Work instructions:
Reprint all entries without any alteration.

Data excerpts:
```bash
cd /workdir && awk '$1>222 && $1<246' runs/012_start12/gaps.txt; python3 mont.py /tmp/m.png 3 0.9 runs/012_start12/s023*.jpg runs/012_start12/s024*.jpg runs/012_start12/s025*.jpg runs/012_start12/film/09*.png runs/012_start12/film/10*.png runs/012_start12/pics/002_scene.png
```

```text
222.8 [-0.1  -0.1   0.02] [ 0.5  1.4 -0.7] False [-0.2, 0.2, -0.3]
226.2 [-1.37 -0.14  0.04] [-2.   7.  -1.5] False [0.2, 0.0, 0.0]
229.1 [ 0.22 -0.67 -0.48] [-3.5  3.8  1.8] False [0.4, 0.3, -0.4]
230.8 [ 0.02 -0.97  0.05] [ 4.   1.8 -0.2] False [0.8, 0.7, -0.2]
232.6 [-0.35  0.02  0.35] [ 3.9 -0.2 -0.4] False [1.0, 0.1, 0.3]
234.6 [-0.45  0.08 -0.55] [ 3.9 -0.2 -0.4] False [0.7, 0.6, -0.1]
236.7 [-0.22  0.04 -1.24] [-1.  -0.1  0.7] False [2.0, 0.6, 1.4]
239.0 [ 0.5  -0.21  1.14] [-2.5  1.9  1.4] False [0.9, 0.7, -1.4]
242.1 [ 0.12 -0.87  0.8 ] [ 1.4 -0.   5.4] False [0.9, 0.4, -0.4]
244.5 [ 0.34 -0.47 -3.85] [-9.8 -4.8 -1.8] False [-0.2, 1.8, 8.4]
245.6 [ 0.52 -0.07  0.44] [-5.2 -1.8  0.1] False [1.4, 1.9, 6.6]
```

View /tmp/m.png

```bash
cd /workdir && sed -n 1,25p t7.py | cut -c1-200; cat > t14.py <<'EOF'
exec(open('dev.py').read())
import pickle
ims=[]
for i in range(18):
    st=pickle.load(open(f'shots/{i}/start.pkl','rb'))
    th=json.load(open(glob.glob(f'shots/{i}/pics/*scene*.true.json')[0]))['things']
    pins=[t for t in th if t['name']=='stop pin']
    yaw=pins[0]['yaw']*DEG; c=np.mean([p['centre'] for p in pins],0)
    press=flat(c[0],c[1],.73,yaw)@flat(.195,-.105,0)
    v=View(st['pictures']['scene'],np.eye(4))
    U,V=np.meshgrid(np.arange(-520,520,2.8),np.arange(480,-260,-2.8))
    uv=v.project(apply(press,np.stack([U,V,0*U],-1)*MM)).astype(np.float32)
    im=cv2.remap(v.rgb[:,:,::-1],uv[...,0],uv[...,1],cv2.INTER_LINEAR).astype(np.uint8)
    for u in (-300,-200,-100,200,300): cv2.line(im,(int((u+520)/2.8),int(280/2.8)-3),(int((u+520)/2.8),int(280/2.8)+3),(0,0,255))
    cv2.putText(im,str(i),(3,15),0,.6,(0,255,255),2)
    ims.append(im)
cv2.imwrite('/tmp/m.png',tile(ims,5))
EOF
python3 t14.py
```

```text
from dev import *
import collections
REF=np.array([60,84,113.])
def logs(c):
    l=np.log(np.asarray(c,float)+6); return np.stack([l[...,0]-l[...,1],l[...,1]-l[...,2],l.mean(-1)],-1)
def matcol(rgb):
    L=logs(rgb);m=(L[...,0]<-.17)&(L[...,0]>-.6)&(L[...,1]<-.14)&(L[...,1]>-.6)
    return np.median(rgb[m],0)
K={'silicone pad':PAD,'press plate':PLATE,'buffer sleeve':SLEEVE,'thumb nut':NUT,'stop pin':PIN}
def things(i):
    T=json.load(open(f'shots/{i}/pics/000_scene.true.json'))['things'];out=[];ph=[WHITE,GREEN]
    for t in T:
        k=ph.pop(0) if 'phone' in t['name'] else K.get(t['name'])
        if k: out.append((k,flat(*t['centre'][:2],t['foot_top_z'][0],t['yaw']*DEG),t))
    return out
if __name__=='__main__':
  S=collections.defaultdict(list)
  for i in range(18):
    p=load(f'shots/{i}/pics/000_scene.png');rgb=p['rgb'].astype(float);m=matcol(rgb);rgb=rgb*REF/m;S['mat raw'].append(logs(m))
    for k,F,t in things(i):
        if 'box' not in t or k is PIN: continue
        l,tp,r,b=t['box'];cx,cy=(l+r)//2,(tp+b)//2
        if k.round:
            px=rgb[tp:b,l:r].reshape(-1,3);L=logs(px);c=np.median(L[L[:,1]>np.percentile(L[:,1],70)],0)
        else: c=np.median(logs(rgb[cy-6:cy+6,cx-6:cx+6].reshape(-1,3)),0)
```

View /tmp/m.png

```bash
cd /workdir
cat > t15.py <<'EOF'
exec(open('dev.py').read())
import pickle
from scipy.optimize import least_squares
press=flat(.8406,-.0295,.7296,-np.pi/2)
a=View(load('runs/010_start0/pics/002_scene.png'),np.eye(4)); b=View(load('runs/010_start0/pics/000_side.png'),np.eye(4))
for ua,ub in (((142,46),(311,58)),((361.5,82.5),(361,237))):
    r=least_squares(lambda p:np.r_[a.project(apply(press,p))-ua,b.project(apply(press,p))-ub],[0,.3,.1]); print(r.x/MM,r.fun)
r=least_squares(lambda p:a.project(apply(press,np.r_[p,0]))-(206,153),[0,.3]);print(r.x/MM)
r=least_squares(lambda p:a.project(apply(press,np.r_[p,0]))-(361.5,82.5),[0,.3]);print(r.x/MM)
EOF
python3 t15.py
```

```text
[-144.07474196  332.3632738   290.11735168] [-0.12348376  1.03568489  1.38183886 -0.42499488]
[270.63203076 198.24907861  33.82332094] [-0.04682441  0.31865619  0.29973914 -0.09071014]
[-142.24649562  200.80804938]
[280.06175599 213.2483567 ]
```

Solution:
```bash
cd /workdir && awk '$1>222 && $1<246' runs/012_start12/gaps.txt; python3 mont.py /tmp/m.png 3 0.9 runs/012_start12/s023*.jpg runs/012_start12/s024*.jpg runs/012_start12/s025*.jpg runs/012_start12/film/09*.png runs/012_start12/film/10*.png runs/012_start12/pics/002_scene.png
```

```text
222.8 [-0.1  -0.1   0.02] [ 0.5  1.4 -0.7] False [-0.2, 0.2, -0.3]
226.2 [-1.37 -0.14  0.04] [-2.   7.  -1.5] False [0.2, 0.0, 0.0]
229.1 [ 0.22 -0.67 -0.48] [-3.5  3.8  1.8] False [0.4, 0.3, -0.4]
230.8 [ 0.02 -0.97  0.05] [ 4.   1.8 -0.2] False [0.8, 0.7, -0.2]
232.6 [-0.35  0.02  0.35] [ 3.9 -0.2 -0.4] False [1.0, 0.1, 0.3]
234.6 [-0.45  0.08 -0.55] [ 3.9 -0.2 -0.4] False [0.7, 0.6, -0.1]
236.7 [-0.22  0.04 -1.24] [-1.  -0.1  0.7] False [2.0, 0.6, 1.4]
239.0 [ 0.5  -0.21  1.14] [-2.5  1.9  1.4] False [0.9, 0.7, -1.4]
242.1 [ 0.12 -0.87  0.8 ] [ 1.4 -0.   5.4] False [0.9, 0.4, -0.4]
244.5 [ 0.34 -0.47 -3.85] [-9.8 -4.8 -1.8] False [-0.2, 1.8, 8.4]
245.6 [ 0.52 -0.07  0.44] [-5.2 -1.8  0.1] False [1.4, 1.9, 6.6]
```

View /tmp/m.png

```bash
cd /workdir && sed -n 1,25p t7.py | cut -c1-200; cat > t14.py <<'EOF'
exec(open('dev.py').read())
import pickle
ims=[]
for i in range(18):
    st=pickle.load(open(f'shots/{i}/start.pkl','rb'))
    th=json.load(open(glob.glob(f'shots/{i}/pics/*scene*.true.json')[0]))['things']
    pins=[t for t in th if t['name']=='stop pin']
    yaw=pins[0]['yaw']*DEG; c=np.mean([p['centre'] for p in pins],0)
    press=flat(c[0],c[1],.73,yaw)@flat(.195,-.105,0)
    v=View(st['pictures']['scene'],np.eye(4))
    U,V=np.meshgrid(np.arange(-520,520,2.8),np.arange(480,-260,-2.8))
    uv=v.project(apply(press,np.stack([U,V,0*U],-1)*MM)).astype(np.float32)
    im=cv2.remap(v.rgb[:,:,::-1],uv[...,0],uv[...,1],cv2.INTER_LINEAR).astype(np.uint8)
    for u in (-300,-200,-100,200,300): cv2.line(im,(int((u+520)/2.8),int(280/2.8)-3),(int((u+520)/2.8),int(280/2.8)+3),(0,0,255))
    cv2.putText(im,str(i),(3,15),0,.6,(0,255,255),2)
    ims.append(im)
cv2.imwrite('/tmp/m.png',tile(ims,5))
EOF
python3 t14.py
```

```text
from dev import *
import collections
REF=np.array([60,84,113.])
def logs(c):
    l=np.log(np.asarray(c,float)+6); return np.stack([l[...,0]-l[...,1],l[...,1]-l[...,2],l.mean(-1)],-1)
def matcol(rgb):
    L=logs(rgb);m=(L[...,0]<-.17)&(L[...,0]>-.6)&(L[...,1]<-.14)&(L[...,1]>-.6)
    return np.median(rgb[m],0)
K={'silicone pad':PAD,'press plate':PLATE,'buffer sleeve':SLEEVE,'thumb nut':NUT,'stop pin':PIN}
def things(i):
    T=json.load(open(f'shots/{i}/pics/000_scene.true.json'))['things'];out=[];ph=[WHITE,GREEN]
    for t in T:
        k=ph.pop(0) if 'phone' in t['name'] else K.get(t['name'])
        if k: out.append((k,flat(*t['centre'][:2],t['foot_top_z'][0],t['yaw']*DEG),t))
    return out
if __name__=='__main__':
  S=collections.defaultdict(list)
  for i in range(18):
    p=load(f'shots/{i}/pics/000_scene.png');rgb=p['rgb'].astype(float);m=matcol(rgb);rgb=rgb*REF/m;S['mat raw'].append(logs(m))
    for k,F,t in things(i):
        if 'box' not in t or k is PIN: continue
        l,tp,r,b=t['box'];cx,cy=(l+r)//2,(tp+b)//2
        if k.round:
            px=rgb[tp:b,l:r].reshape(-1,3);L=logs(px);c=np.median(L[L[:,1]>np.percentile(L[:,1],70)],0)
        else: c=np.median(logs(rgb[cy-6:cy+6,cx-6:cx+6].reshape(-1,3)),0)
```

View /tmp/m.png

```bash
cd /workdir
cat > t15.py <<'EOF'
exec(open('dev.py').read())
import pickle
from scipy.optimize import least_squares
press=flat(.8406,-.0295,.7296,-np.pi/2)
a=View(load('runs/010_start0/pics/002_scene.png'),np.eye(4)); b=View(load('runs/010_start0/pics/000_side.png'),np.eye(4))
for ua,ub in (((142,46),(311,58)),((361.5,82.5),(361,237))):
    r=least_squares(lambda p:np.r_[a.project(apply(press,p))-ua,b.project(apply(press,p))-ub],[0,.3,.1]); print(r.x/MM,r.fun)
r=least_squares(lambda p:a.project(apply(press,np.r_[p,0]))-(206,153),[0,.3]);print(r.x/MM)
r=least_squares(lambda p:a.project(apply(press,np.r_[p,0]))-(361.5,82.5),[0,.3]);print(r.x/MM)
EOF
python3 t15.py
```

```text
[-144.07474196  332.3632738   290.11735168] [-0.12348376  1.03568489  1.38183886 -0.42499488]
[270.63203076 198.24907861  33.82332094] [-0.04682441  0.31865619  0.29973914 -0.09071014]
[-142.24649562  200.80804938]
[280.06175599 213.2483567 ]
```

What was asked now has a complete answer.